我正在使用Angular允许我根据需要创建尽可能多的输入，但我希望有一个简单的警报来显示输入的值。如果我没有使用重复，但是在重复之后，我能够获得价值。

<div ng-controller="MainCtrl">
  <form id="quickPick-form1" class="list" ng-submit="submit()" >
      <fieldset  data-ng-repeat="choice in choices" class="clearfix">
          <input type="text" placeholder="Item" class="pull-left" ng-model="item">
          <button class="remove pull-left" ng-show="$last" ng-click="removeChoice()">X</button>
      </fieldset>
      <button id="quickPick-button1" style="font-weight:600;font-style:italic;" class="addfields button button-calm button-block button-outline " ng-click="addNewChoice()">Tap me to add an item!</button>
      <div class="spacer" style="width: 300px; height: 40px;"></div>
      <p>Have enough items added?
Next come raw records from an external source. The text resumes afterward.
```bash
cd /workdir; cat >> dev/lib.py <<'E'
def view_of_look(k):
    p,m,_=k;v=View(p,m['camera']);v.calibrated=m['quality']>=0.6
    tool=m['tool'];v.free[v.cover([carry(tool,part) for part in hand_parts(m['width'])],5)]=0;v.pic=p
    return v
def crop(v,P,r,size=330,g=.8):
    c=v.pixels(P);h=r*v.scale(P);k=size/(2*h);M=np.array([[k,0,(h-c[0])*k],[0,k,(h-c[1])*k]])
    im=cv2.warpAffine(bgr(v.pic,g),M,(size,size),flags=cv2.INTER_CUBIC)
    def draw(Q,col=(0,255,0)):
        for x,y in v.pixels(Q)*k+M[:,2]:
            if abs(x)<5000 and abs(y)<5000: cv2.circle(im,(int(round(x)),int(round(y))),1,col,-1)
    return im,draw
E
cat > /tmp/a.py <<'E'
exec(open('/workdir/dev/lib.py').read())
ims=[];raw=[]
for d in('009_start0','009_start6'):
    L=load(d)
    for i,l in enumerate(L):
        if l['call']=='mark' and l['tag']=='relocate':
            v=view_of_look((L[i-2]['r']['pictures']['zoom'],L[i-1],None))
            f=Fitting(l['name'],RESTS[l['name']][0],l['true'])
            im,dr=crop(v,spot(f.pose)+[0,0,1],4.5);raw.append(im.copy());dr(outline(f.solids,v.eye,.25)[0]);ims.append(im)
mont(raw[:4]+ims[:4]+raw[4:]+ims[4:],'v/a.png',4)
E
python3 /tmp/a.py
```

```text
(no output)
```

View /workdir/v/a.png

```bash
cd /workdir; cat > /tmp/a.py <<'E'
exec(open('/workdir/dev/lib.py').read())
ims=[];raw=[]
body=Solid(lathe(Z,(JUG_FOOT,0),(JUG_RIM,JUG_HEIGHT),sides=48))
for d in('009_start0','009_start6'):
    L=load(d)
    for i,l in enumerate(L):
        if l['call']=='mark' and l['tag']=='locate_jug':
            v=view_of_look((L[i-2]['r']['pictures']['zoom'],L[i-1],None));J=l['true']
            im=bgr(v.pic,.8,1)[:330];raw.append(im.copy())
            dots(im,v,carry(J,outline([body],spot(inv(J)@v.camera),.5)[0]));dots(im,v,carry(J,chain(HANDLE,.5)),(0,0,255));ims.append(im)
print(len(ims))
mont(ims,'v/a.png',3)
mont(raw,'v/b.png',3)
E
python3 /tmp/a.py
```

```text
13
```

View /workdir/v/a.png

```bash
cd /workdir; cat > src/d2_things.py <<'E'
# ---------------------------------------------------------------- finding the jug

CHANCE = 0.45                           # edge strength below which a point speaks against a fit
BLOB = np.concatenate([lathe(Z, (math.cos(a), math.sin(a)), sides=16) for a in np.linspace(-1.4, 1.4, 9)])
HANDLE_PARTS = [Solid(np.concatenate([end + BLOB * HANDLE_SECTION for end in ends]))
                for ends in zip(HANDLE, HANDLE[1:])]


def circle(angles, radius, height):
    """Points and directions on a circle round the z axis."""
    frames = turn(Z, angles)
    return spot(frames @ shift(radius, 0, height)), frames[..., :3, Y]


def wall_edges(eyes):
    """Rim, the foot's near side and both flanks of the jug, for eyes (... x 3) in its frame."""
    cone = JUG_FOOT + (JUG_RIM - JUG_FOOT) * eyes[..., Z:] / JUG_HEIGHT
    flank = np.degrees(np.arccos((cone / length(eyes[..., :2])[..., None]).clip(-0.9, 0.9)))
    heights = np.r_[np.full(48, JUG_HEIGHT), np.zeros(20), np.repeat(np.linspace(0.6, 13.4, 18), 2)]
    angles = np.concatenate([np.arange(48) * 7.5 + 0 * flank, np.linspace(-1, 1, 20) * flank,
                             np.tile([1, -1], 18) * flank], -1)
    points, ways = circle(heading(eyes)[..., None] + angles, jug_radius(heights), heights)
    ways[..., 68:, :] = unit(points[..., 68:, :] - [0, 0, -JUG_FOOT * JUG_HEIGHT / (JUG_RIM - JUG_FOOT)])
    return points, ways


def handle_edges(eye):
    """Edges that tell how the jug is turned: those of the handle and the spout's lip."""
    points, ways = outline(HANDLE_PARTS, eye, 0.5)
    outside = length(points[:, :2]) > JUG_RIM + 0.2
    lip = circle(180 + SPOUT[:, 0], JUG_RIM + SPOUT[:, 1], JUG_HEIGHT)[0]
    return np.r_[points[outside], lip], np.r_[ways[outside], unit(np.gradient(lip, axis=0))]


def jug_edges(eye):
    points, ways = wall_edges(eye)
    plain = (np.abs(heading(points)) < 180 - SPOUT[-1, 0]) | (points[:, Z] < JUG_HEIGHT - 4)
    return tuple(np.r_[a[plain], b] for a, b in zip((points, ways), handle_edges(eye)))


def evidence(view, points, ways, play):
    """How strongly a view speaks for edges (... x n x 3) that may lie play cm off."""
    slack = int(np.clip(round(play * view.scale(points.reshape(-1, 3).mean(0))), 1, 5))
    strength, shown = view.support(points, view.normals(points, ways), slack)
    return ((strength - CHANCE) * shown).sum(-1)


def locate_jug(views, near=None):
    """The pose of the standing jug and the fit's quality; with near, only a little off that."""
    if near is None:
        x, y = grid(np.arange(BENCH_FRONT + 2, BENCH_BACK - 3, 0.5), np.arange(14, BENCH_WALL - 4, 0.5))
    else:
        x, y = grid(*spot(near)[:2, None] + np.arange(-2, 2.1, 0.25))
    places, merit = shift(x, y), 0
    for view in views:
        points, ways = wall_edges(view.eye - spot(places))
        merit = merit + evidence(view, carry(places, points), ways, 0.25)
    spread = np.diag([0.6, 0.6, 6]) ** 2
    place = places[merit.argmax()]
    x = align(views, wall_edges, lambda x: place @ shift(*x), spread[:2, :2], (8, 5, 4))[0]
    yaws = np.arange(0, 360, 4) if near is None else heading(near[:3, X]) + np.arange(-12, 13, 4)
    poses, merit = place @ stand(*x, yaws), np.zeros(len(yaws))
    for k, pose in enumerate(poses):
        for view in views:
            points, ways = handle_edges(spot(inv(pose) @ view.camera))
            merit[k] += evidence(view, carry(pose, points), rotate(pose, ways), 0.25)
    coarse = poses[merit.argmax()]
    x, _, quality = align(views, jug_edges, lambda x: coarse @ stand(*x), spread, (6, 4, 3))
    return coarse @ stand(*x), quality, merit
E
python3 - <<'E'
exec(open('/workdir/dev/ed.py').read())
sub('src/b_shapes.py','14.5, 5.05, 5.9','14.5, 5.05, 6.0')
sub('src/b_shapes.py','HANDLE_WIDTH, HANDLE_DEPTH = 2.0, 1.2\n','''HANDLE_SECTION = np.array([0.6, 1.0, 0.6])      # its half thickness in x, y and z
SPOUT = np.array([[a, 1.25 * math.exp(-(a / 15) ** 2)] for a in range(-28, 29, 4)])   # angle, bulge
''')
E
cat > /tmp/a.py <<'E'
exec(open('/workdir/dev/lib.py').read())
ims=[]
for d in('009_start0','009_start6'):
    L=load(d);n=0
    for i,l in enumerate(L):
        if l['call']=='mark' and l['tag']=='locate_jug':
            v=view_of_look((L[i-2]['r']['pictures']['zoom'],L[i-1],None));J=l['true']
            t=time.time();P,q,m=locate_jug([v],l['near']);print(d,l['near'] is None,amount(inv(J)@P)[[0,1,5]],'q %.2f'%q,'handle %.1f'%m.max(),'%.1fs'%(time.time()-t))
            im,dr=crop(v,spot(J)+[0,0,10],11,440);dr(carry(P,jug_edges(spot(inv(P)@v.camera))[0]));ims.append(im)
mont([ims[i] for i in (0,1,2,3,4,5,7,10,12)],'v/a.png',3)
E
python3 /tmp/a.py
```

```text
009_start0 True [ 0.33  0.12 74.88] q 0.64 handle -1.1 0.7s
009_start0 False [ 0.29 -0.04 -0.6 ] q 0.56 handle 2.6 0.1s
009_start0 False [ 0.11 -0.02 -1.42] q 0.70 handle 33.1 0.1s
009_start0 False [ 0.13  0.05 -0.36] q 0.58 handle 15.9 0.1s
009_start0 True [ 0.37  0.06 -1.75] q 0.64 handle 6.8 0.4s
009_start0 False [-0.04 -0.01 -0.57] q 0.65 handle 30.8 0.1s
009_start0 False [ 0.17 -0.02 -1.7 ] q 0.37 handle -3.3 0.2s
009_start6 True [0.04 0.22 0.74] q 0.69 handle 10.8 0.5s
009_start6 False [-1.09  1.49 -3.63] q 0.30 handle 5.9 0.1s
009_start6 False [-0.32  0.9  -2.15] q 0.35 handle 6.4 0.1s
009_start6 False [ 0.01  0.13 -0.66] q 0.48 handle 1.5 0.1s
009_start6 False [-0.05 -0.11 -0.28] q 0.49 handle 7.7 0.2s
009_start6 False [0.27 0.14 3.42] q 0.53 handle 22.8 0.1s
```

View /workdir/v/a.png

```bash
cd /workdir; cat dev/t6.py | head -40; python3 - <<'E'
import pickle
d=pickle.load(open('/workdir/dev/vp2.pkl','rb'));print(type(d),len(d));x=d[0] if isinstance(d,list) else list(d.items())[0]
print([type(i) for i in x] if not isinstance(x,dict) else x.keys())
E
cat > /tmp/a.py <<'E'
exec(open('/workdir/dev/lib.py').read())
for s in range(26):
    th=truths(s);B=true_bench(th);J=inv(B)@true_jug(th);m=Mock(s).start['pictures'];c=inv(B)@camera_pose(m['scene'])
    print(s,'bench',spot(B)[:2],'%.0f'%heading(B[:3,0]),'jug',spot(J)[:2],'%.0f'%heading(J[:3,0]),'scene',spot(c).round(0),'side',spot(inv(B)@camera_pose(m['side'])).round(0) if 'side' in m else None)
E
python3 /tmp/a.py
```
Click Randomize</p>
      <button ng-click="showChoice()" id="quickPick-button2" class=" button button-calm button-block ">Randomize</button>
      <div class="spacer" style="width: 300px; height: 20px;"></div>   
  </form>
</div>
<script>
.controller('MainCtrl', function($scope) {
  $scope.choices = [{id: 'choice1'}, {id: 'choice2'}];

  $scope.addNewChoice = function() {
  var newItemNo = $scope.choices.length+1;
    $scope.choices.push({'id':'choice'+newItemNo});
  };

  $scope.removeChoice = function() {
    var lastItem = $scope.choices.length-1;
    $scope.choices.splice(lastItem);
  };

  $scope.item = null;
  $scope.showChoice = function(){
    alert($scope.item);
  };

});
</script>

Answer 1

试试这个

$scope.showChoice = function(){
    alert($scope.choices.split(" /n"));
};

item不在您的范围内。您的范围内只有choices[]。